For timestamped data such as logs and metrics, you typically add documents to a data stream made up of multiple auto-generated backing indices. 对于日志和指标等带时间戳的数据,您通常会将文档添加到由多个自动生成的后备索引组成的数据流中。
To add a single document to an index, submit an HTTP post request that targets the index. 要将单个文档添加到索引中,请提交一个针对该索引的 HTTP POST 请求。
POST /customer/_doc/1
{
"firstname": "Jennifer",
"lastname": "Walters"
}
This request automatically creates the customer index if it doesn’t exist, adds a new document that has an ID of 1, and stores and indexes the firstname and lastname fields. The new document is available immediately from any node in the cluster. You can retrieve it with a GET request that specifies its document ID:
如果 customer 索引不存在,此请求会自动创建它,添加一个 ID 为 1 的新文档,并存储和索引 firstname 和 lastname 字段。新文档可立即从集群中的任何节点访问。您可以使用指定文档 ID 的 GET 请求检索它:
GET /customer/_doc/1
To add multiple documents in one request, use the _bulk API. Bulk data must be newline-delimited JSON (NDJSON). Each line must end in a newline character (\n), including the last line.

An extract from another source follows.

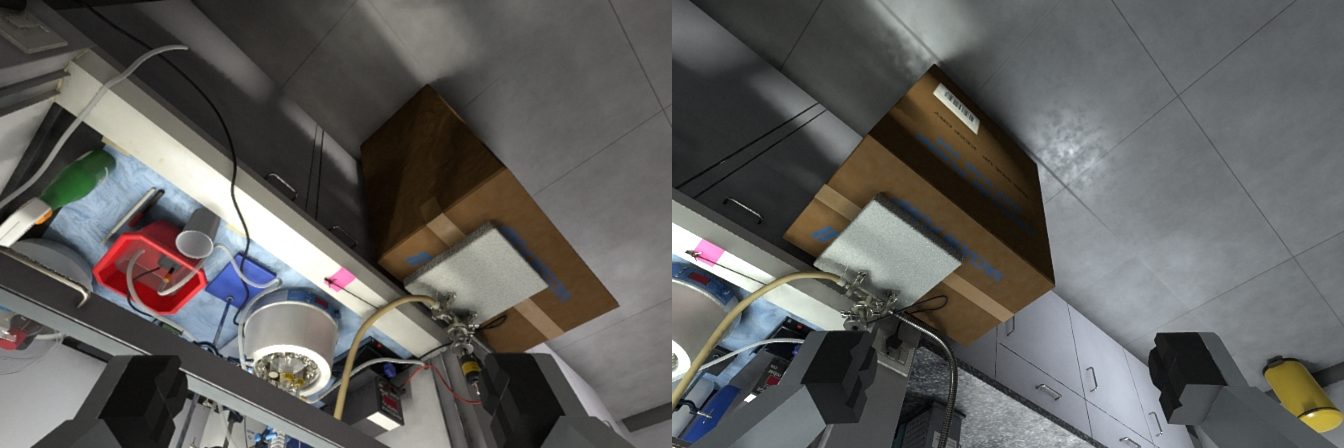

要在一个请求中添加多个文档,请使用 _bulk API。批量数据必须是换行符分隔的 JSON (NDJSON)。每一行必须以换行符 (\n) 结尾,包括最后一行。
PUT customer/_bulk
{ "create": { } }
{ "firstname": "Monica","lastname":"Rambeau"}
{ "create": { } }
{ "firstname": "Carol","lastname":"Danvers"}
{ "create": { } }
{ "firstname": "Wanda","lastname":"Maximoff"}
{ "create": { } }
{ "firstname": "Jennifer","lastname":"Takeda"}
Search
搜索
Indexed documents are available for search in near real-time. The following search matches all customers with a first name of Jen. 索引后的文档可近乎实时地进行搜索。以下搜索匹配所有名字为 Jen 的客户。